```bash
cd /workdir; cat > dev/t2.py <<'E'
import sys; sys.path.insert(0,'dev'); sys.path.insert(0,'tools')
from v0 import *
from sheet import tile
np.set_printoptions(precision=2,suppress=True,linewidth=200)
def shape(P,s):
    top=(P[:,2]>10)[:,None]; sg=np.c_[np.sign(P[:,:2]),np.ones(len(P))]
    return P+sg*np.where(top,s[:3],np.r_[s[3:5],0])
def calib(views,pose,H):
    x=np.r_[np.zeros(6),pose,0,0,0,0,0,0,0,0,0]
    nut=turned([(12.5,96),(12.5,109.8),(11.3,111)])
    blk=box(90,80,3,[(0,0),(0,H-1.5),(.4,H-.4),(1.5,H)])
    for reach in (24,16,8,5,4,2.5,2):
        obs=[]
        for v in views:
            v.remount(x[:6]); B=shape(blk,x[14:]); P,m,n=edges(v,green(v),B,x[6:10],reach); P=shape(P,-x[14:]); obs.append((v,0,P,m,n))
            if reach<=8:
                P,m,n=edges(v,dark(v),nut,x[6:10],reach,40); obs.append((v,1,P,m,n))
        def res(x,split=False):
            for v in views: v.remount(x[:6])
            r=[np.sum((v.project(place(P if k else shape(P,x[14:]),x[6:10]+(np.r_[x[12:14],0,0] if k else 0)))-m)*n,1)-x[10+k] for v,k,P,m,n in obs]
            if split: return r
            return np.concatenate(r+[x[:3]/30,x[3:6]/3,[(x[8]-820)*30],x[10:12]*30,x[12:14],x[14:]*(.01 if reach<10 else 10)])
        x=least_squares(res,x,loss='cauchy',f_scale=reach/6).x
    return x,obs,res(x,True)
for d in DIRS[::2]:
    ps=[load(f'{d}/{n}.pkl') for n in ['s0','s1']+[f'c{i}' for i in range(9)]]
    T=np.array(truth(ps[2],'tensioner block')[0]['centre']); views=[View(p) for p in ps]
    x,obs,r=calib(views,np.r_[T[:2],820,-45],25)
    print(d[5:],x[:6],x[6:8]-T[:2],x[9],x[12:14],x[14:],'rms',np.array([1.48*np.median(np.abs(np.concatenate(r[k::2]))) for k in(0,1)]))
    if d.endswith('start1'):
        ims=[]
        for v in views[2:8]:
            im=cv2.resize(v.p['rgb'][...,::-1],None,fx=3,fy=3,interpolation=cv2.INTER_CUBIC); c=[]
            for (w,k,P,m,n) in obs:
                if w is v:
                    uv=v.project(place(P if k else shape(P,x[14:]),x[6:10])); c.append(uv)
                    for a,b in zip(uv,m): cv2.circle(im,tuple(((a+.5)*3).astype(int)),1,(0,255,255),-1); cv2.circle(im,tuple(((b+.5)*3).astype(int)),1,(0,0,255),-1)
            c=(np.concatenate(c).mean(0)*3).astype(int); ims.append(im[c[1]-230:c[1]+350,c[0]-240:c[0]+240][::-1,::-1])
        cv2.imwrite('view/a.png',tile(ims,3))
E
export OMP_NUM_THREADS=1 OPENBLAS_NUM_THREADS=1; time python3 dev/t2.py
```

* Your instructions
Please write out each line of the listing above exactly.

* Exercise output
```bash
cd /workdir; cat > dev/t2.py <<'E'
import sys; sys.path.insert(0,'dev'); sys.path.insert(0,'tools')
from v0 import *
from sheet import tile
np.set_printoptions(precision=2,suppress=True,linewidth=200)
def shape(P,s):
    top=(P[:,2]>10)[:,None]; sg=np.c_[np.sign(P[:,:2]),np.ones(len(P))]
    return P+sg*np.where(top,s[:3],np.r_[s[3:5],0])
def calib(views,pose,H):
    x=np.r_[np.zeros(6),pose,0,0,0,0,0,0,0,0,0]
    nut=turned([(12.5,96),(12.5,109.8),(11.3,111)])
    blk=box(90,80,3,[(0,0),(0,H-1.5),(.4,H-.4),(1.5,H)])
    for reach in (24,16,8,5,4,2.5,2):
        obs=[]
        for v in views:
            v.remount(x[:6]); B=shape(blk,x[14:]); P,m,n=edges(v,green(v),B,x[6:10],reach); P=shape(P,-x[14:]); obs.append((v,0,P,m,n))
            if reach<=8:
                P,m,n=edges(v,dark(v),nut,x[6:10],reach,40); obs.append((v,1,P,m,n))
        def res(x,split=False):
            for v in views: v.remount(x[:6])
            r=[np.sum((v.project(place(P if k else shape(P,x[14:]),x[6:10]+(np.r_[x[12:14],0,0] if k else 0)))-m)*n,1)-x[10+k] for v,k,P,m,n in obs]
            if split: return r
            return np.concatenate(r+[x[:3]/30,x[3:6]/3,[(x[8]-820)*30],x[10:12]*30,x[12:14],x[14:]*(.01 if reach<10 else 10)])
        x=least_squares(res,x,loss='cauchy',f_scale=reach/6).x
    return x,obs,res(x,True)
for d in DIRS[::2]:
    ps=[load(f'{d}/{n}.pkl') for n in ['s0','s1']+[f'c{i}' for i in range(9)]]
    T=np.array(truth(ps[2],'tensioner block')[0]['centre']); views=[View(p) for p in ps]
    x,obs,r=calib(views,np.r_[T[:2],820,-45],25)
    print(d[5:],x[:6],x[6:8]-T[:2],x[9],x[12:14],x[14:],'rms',np.array([1.48*np.median(np.abs(np.concatenate(r[k::2]))) for k in(0,1)]))
    if d.endswith('start1'):
        ims=[]
        for v in views[2:8]:
            im=cv2.resize(v.p['rgb'][...,::-1],None,fx=3,fy=3,interpolation=cv2.INTER_CUBIC); c=[]
            for (w,k,P,m,n) in obs:
                if w is v:
                    uv=v.project(place(P if k else shape(P,x[14:]),x[6:10])); c.append(uv)
                    for a,b in zip(uv,m): cv2.circle(im,tuple(((a+.5)*3).astype(int)),1,(0,255,255),-1); cv2.circle(im,tuple(((b+.5)*3).astype(int)),1,(0,0,255),-1)
            c=(np.concatenate(c).mean(0)*3).astype(int); ims.append(im[c[1]-230:c[1]+350,c[0]-240:c[0]+240][::-1,::-1])
        cv2.imwrite('view/a.png',tile(ims,3))
E
export OMP_NUM_THREADS=1 OPENBLAS_NUM_THREADS=1; time python3 dev/t2.py
```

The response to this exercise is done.